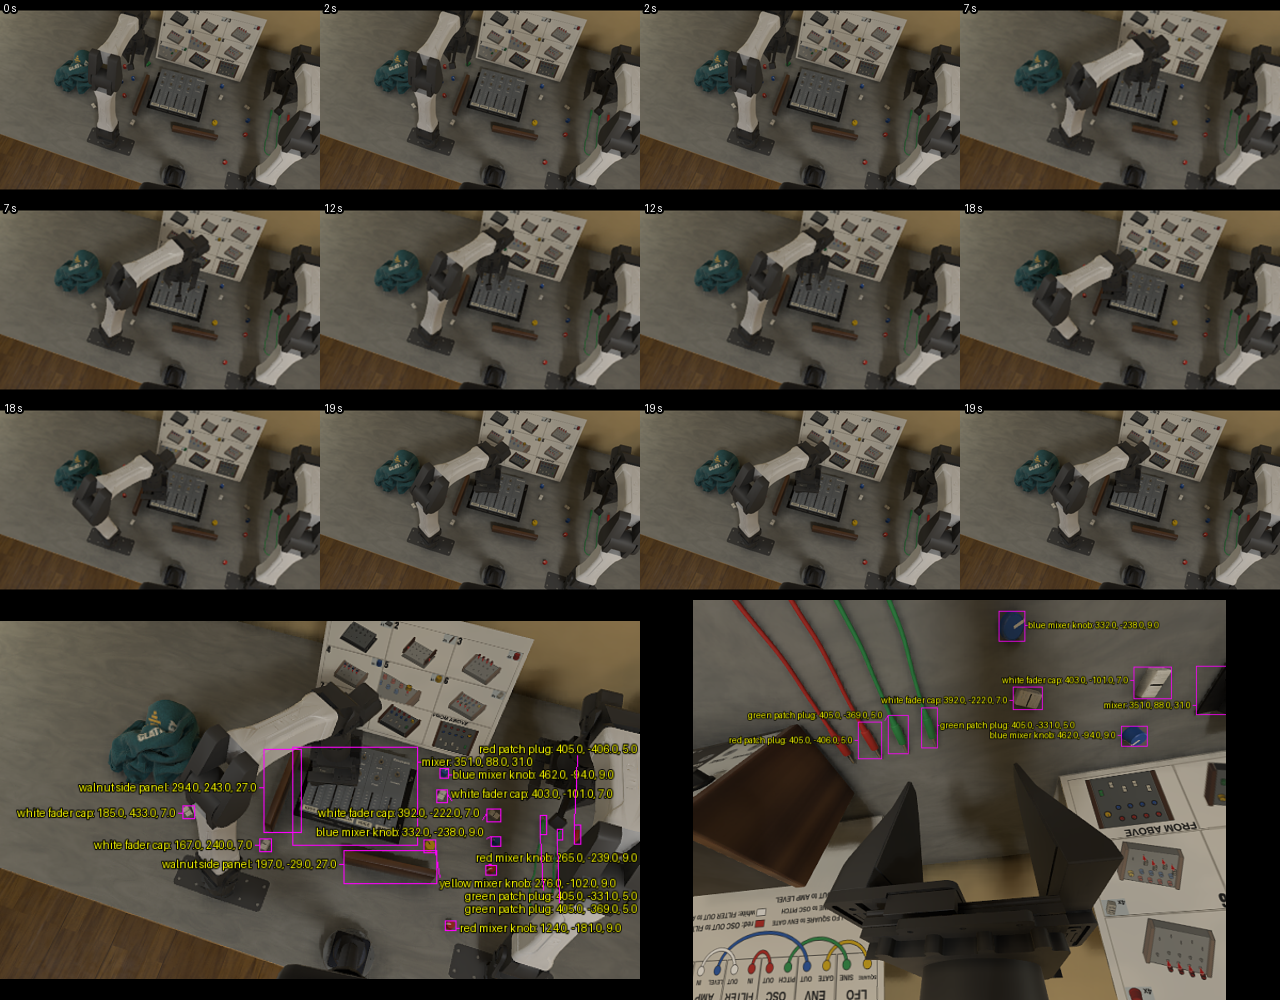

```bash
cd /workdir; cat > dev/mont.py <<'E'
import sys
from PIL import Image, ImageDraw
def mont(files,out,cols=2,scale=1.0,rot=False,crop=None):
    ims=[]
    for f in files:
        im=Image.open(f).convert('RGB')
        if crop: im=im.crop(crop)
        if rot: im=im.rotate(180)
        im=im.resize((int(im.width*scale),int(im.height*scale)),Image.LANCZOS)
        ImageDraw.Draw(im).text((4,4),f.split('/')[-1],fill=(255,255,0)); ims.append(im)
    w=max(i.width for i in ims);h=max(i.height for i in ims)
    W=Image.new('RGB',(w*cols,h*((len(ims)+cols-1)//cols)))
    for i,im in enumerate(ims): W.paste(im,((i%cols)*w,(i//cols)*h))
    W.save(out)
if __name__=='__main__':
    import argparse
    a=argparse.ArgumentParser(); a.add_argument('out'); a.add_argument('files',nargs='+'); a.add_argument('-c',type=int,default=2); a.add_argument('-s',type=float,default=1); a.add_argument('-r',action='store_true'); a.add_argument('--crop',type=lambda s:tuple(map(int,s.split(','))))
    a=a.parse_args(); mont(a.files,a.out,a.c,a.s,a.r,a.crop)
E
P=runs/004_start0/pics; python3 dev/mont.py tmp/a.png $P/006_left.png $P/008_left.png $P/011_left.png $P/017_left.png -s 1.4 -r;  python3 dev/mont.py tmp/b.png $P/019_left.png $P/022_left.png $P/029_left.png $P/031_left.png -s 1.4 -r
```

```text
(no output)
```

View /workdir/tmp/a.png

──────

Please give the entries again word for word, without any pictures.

```bash
cd /workdir; cat > dev/mont.py <<'E'
import sys
from PIL import Image, ImageDraw
def mont(files,out,cols=2,scale=1.0,rot=False,crop=None):
    ims=[]
    for f in files:
        im=Image.open(f).convert('RGB')
        if crop: im=im.crop(crop)
        if rot: im=im.rotate(180)
        im=im.resize((int(im.width*scale),int(im.height*scale)),Image.LANCZOS)
        ImageDraw.Draw(im).text((4,4),f.split('/')[-1],fill=(255,255,0)); ims.append(im)
    w=max(i.width for i in ims);h=max(i.height for i in ims)
    W=Image.new('RGB',(w*cols,h*((len(ims)+cols-1)//cols)))
    for i,im in enumerate(ims): W.paste(im,((i%cols)*w,(i//cols)*h))
    W.save(out)
if __name__=='__main__':
    import argparse
    a=argparse.ArgumentParser(); a.add_argument('out'); a.add_argument('files',nargs='+'); a.add_argument('-c',type=int,default=2); a.add_argument('-s',type=float,default=1); a.add_argument('-r',action='store_true'); a.add_argument('--crop',type=lambda s:tuple(map(int,s.split(','))))
    a=a.parse_args(); mont(a.files,a.out,a.c,a.s,a.r,a.crop)
E
P=runs/004_start0/pics; python3 dev/mont.py tmp/a.png $P/006_left.png $P/008_left.png $P/011_left.png $P/017_left.png -s 1.4 -r;  python3 dev/mont.py tmp/b.png $P/019_left.png $P/022_left.png $P/029_left.png $P/031_left.png -s 1.4 -r
```

```text
(no output)
```

View /workdir/tmp/a.png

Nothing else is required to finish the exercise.